- Other names: major duct excision or Hadfield's procedure

= Central duct excision =

Central duct excision is the surgical removal (excision) of all lactiferous duct under the nipple. The excision of a single duct is called microdochectomy, a mere incision of a mammary duct (without excision) is microdochotomy.

== Indication ==
Central duct excision is a standard treatment of in case there is nipple discharge which stems from multiple ducts or cannot be traced back to a single duct. It is also indicated if there is bloody nipple discharge in patients beyond childbearing age.

Duct excision may be indicated for the treatment of recurrent breast abscess and mastitis, and the total removal of all ducts from behind the nipple has been recommended to avoid further recurrence. In particular if the patient wishes to preserve breastfeeding ability, the condition of the mammary duct system is investigated by means of galactography (ductography) or ductoscopy in order to determine whether the excision of a single duct (microdochectomy) would be sufficient.
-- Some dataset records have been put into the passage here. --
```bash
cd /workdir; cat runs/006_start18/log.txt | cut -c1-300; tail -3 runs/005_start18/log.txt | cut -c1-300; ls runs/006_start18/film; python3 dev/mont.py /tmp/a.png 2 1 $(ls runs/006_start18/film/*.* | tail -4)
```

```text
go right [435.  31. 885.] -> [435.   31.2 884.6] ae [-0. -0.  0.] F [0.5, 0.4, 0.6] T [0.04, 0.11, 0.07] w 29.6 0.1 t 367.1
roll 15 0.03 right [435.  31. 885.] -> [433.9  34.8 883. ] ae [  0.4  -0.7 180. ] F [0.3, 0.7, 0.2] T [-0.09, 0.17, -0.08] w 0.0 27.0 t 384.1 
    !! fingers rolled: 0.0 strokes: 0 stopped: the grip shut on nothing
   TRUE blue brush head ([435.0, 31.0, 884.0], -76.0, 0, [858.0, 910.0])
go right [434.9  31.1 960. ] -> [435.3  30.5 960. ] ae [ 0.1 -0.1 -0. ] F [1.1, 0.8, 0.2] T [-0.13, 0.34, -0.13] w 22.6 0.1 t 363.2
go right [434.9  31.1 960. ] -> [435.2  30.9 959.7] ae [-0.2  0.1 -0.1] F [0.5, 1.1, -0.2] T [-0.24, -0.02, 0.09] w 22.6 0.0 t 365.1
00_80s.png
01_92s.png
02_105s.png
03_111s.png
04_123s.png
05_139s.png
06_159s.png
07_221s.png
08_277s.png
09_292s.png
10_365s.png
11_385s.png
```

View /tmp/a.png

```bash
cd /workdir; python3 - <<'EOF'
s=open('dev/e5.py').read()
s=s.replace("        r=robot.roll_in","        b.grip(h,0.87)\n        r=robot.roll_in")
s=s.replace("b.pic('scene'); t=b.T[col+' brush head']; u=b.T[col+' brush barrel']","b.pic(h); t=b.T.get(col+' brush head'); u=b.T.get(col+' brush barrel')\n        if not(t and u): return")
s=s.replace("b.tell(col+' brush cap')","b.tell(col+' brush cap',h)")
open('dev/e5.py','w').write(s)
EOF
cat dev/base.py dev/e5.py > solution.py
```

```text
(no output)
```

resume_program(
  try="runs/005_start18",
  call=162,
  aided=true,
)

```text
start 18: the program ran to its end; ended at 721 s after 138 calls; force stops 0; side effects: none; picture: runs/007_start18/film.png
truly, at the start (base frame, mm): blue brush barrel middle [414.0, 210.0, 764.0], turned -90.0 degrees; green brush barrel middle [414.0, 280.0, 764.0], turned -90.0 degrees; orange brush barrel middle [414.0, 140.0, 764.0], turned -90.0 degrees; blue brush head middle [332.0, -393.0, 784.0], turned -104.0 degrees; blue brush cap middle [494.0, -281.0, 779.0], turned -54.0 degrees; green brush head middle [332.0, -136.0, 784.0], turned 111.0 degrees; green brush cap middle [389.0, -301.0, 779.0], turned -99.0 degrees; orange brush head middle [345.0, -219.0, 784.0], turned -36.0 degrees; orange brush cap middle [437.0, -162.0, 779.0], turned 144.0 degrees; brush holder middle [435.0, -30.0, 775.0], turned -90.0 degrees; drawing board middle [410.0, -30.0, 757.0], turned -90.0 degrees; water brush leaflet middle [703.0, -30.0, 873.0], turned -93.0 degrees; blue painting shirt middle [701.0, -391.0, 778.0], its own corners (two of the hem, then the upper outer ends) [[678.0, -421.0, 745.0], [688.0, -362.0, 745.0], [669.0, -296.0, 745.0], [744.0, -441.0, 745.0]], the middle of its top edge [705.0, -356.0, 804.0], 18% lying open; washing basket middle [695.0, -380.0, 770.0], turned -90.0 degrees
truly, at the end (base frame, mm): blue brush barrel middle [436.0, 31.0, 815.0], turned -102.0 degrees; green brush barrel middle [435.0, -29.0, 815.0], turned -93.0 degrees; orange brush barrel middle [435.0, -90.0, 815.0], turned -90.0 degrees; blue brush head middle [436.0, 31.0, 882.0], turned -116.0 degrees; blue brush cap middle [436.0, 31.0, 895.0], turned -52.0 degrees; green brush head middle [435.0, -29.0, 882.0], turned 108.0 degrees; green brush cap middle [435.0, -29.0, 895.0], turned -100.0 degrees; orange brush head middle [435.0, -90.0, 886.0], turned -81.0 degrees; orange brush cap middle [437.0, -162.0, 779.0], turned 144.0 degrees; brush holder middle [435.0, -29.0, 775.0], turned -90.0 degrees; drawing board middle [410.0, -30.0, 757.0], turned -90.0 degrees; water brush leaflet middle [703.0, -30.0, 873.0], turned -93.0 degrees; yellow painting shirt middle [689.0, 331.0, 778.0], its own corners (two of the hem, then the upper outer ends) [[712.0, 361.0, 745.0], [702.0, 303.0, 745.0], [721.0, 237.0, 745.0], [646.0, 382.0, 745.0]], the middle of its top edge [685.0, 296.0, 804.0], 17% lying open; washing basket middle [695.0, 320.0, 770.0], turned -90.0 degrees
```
Pre-operatively, also breast ultrasound and mammogram are performed to rule out other abnormalities of the breast.

== Procedure ==
A circumareolar cut (following the circular line of the areola) is made, the ducts are divided from the underside of the nipple, and the surrounding breast tissue is removed to a depth of 2–3 cm behind the nipple-areola complex.

== Complications ==
Possible complications of the procedure include nipple tip necrosis, in which case further surgery may become necessary to recreate the nipple. A further complication is altered sensation, shape, size and color of the nipple, including nipple inversion. Furthermore, infection or hematoma may occur. These risks are higher than they are for the microdochectomy procedure.

After all or most ducts are excised, breastfeeding is no longer possible.